Well, this is the Northern Territory, Aboriginal unemployment is endemic, millions are spent on job program after job program, armies of welfare bureaucrats are mobilised, all to little avail. Those who have a job are endlessly humbugged.  Many people drink too much and many young people are on drugs. And so on, and so forth.
 
Not Kenny. He is Aboriginal. He turned his back on that misery “six or seven years ago when I became involved in Redtails,” he says.
 
“I heard from the guys, and I told myself, I want to be part of this. It is history in the making.
 
“Drugs and alcohol – I was never really into that stuff,” he says, but it was all around him. “I didn’t want to do the same.”
 
Redtails, linking football with professional achievement, is a Central Australian volunteer initiative embracing about 85 men and 35 women (the Pinktails), aged 16 to 30. And it’s growing.
 
Kenny has kept in touch and maintained the motivation in his new home 1500 km to the north.
 
He’s a burly guy with an easy smile and laid-back manner.
 
His work life is not in conflict with his favourite Aboriginal pastimes: hunting kangaroos when this Anmatyerre man lived near Ti Tree.
 
Now he’s swapped his rifle for a fishing rod to make the most of his new island home with the family of his Anindilyakwa wife.
 
He trains and plays Aussie Rules with the islanders, mostly midfield “or wherever the coach puts me”.
 
He teaches the game to the kids, spreading the Redtails word in the town of Alyangula, “just me up there, from the desert’.
 
“We talk about footy, about life, what comes into our minds, stuff friends talk about.”
 
The mining company also has a Redtails-style philosophy, supporting their workers playing footy, and that extends to chartering aircraft to take them to neighbouring islands or the mainland for games.
 
Kenny estimates about half of the company’s staff are locals, the rest are FiFo crews.
 
How did he get the job?
 
“About 10 us applied and three were picked. We got lucky.

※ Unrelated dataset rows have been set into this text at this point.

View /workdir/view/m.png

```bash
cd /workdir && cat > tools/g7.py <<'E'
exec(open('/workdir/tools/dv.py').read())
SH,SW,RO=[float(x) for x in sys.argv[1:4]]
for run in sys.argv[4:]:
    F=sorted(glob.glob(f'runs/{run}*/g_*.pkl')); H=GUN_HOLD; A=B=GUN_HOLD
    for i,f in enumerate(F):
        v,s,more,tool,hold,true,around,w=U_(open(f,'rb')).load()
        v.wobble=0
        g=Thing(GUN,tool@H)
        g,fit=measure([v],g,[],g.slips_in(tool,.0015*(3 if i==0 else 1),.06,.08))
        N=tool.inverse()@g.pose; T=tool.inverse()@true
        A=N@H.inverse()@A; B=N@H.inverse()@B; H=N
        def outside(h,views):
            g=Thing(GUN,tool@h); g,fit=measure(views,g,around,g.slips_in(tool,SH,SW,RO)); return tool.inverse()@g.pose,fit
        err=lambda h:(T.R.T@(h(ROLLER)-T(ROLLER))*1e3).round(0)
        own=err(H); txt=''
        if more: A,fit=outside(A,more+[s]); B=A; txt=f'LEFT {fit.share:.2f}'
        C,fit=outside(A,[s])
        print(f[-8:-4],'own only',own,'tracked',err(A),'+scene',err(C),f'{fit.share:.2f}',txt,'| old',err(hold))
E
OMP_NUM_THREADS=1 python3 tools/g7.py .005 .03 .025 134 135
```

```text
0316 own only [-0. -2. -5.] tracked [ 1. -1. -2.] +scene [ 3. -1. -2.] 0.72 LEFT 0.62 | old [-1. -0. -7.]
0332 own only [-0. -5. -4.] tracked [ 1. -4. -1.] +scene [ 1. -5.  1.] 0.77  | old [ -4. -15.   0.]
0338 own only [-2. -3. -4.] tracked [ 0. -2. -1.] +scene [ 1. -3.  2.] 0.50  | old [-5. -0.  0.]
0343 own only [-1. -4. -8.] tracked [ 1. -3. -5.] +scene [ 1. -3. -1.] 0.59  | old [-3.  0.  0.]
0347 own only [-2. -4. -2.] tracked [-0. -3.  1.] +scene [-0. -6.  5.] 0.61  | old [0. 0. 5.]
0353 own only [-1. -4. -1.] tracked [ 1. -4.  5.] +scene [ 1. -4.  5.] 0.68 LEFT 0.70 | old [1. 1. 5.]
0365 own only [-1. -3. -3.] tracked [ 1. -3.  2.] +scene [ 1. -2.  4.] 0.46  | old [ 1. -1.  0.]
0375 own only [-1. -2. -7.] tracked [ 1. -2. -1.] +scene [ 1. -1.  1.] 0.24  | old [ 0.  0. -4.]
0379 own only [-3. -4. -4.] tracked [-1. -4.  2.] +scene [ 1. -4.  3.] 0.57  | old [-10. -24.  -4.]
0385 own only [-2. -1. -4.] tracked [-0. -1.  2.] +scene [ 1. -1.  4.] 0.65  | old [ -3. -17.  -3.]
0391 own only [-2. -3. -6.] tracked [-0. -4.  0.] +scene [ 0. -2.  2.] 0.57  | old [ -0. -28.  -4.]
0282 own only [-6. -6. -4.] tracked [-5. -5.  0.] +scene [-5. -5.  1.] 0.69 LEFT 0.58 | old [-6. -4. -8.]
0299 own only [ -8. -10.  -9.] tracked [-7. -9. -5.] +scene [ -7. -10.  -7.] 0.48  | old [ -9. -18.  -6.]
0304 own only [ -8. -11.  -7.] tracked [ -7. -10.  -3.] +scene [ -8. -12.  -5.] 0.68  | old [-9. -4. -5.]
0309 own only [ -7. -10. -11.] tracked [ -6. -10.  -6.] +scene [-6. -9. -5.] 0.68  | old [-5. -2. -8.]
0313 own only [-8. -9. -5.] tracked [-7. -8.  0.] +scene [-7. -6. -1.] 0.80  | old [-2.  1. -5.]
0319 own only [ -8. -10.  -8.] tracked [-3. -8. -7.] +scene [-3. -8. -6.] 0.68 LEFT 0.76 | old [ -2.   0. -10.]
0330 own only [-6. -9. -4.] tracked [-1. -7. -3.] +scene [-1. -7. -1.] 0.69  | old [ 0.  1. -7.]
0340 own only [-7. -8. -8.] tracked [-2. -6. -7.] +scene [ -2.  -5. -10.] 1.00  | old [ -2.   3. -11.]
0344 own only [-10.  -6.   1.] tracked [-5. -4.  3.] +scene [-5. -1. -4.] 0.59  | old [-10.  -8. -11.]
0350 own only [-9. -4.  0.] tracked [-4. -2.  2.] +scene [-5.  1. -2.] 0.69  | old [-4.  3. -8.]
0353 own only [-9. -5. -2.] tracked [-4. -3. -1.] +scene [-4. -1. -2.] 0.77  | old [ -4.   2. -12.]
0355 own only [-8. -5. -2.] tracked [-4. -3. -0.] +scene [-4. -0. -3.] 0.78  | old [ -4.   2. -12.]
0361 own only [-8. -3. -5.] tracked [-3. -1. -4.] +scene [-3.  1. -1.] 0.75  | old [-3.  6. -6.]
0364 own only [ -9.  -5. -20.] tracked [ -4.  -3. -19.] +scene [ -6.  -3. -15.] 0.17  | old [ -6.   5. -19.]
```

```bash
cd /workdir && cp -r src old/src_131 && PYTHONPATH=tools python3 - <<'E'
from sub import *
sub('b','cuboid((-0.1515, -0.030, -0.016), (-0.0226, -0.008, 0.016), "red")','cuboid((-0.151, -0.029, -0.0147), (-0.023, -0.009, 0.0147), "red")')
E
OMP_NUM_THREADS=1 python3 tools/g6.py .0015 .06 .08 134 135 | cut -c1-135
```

They signed me up and said be ready for work on Monday, at 5.30am,” says Kenny.
 
What does the future hold in store for him?
 
“Teach people sports and life. The main thing is raising my kids and being a good father and husband. Kids go to school, go to college and graduate, achieve their goals, whatever they want to be, they can be it.”
 
 

1 COMMENT

  1. Good on you Kenny, it’s a very good thing you are doing. You have always been a good role model for our kids. Congratulations on moving to where the work is too! Go Redtails!